Colorado instituted a stay-at-home order in March that forced non-essential businesses to temporarily close. On May 8, Jefferson County, where Print Barbershop is located, lifted its stay-at-home order, paving the way for Torres to reopen his business.

He said when he received news that the state was forcing him to close, he had a few emotions going through his head. He knew the decision to close non-essential businesses was right, because it is what would keep everyone safe during a very uncertain time, Torres said.

“We didn’t know much about the virus, and I believe that the majority of us may have been in a little bit of fear, so I can’t say that all of us were in disagreement with the decision. My other feeling was nervousness,” said Torres. “We knew we were going to be closed for a month — but there was a feeling that (the stay-at-home order) would be extended either way. I was thinking a ton about the other barbers from the shop.”

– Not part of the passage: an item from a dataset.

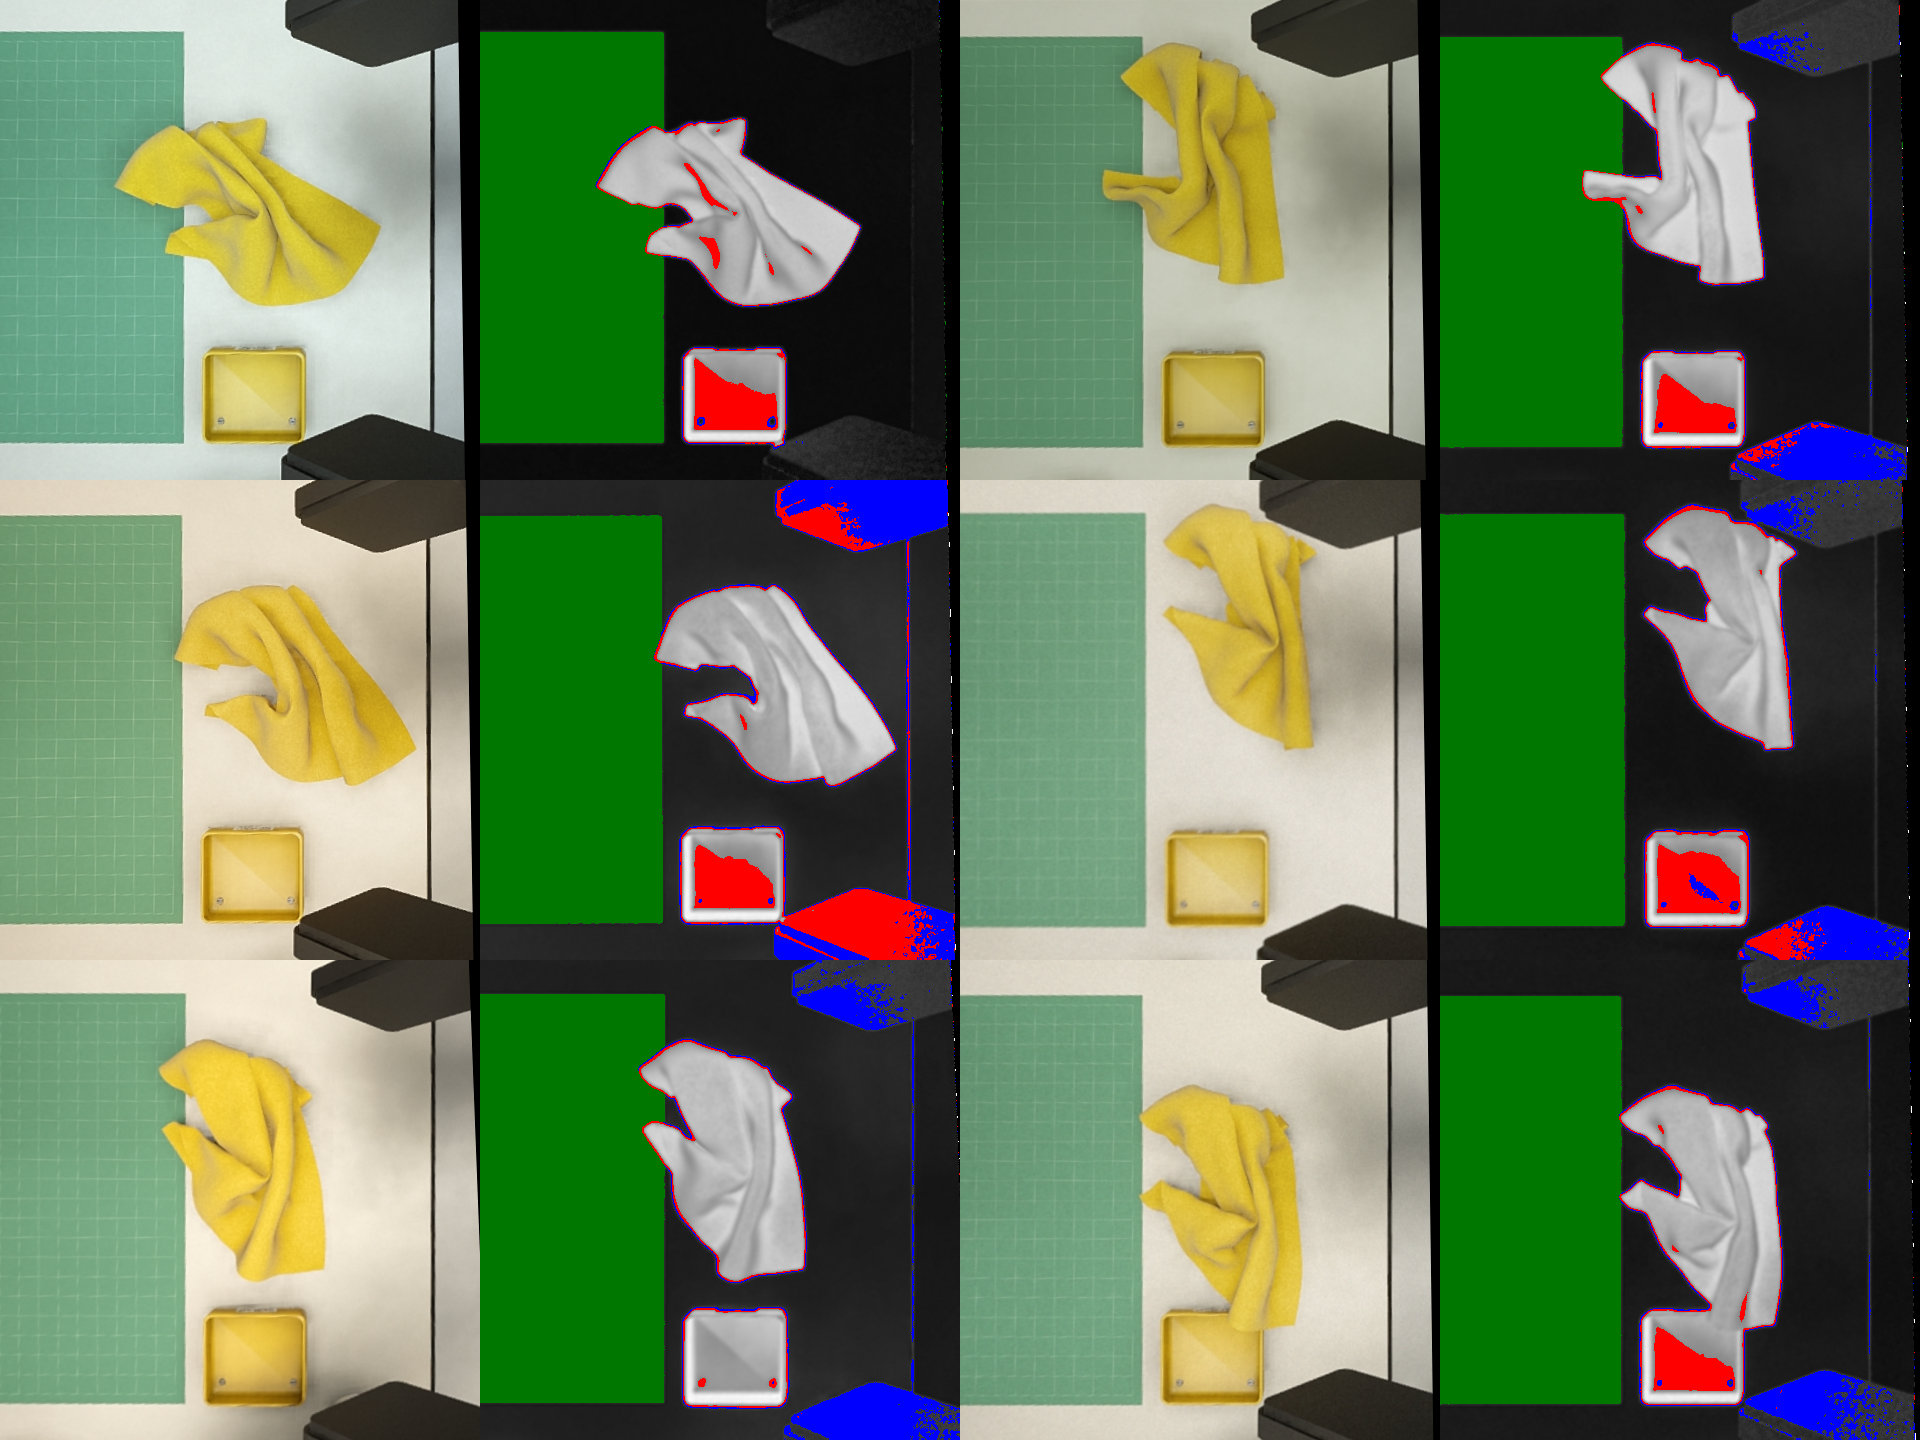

There are four barbers other than Torres that work at Print Barbershop, and to support them during the stay-at-home order, Torres sold T-shirts. He gave the profit he made from the T-shirts to his employees.

“We all have our families and our lives outside of the barber shop. So, there was a little bit of anxiousness just hoping that everyone would weather the storm,” said Torres.

Torres said the most difficult part about operating since the stay-at-home order was lifted is dealing with guidelines imposed by the state to stop the spread of the coronavirus. Print Barbershop’s employees are required to wear masks throughout the day and are not allowed to have any customers wait in its waiting area. Instead, Torres set up seating outside the barber shop. Additionally, Print Barbershop can only provide service by appointment only.

Torres said it is understandable that the state is requiring him and his employees to wear masks and admitted it gets hot wearing face coverings throughout the day.

“We really can’t complain at all, though. I’m happy to be able to have the shop open and operating,” said Torres. “Everyone is cutting full-time again and accommodating the neighborhood with some haircuts.”

Since it re-opened again, Print Barbershop has been busy, and Torres said business has been great. He said the only thing he has noticed between now and before the pandemic is that customers aren’t coming in as frequently. Torres said he is sure there are many people who still don’t feel comfortable going out yet, but he understands those who are being precautious.

“The amount of people we see per day is slightly lower than before the pandemic because we have to clean and disinfect a little more than usual. But like I said, it has been awesome to be back, and I find it very difficult to complain being on the other side of this,” said Torres.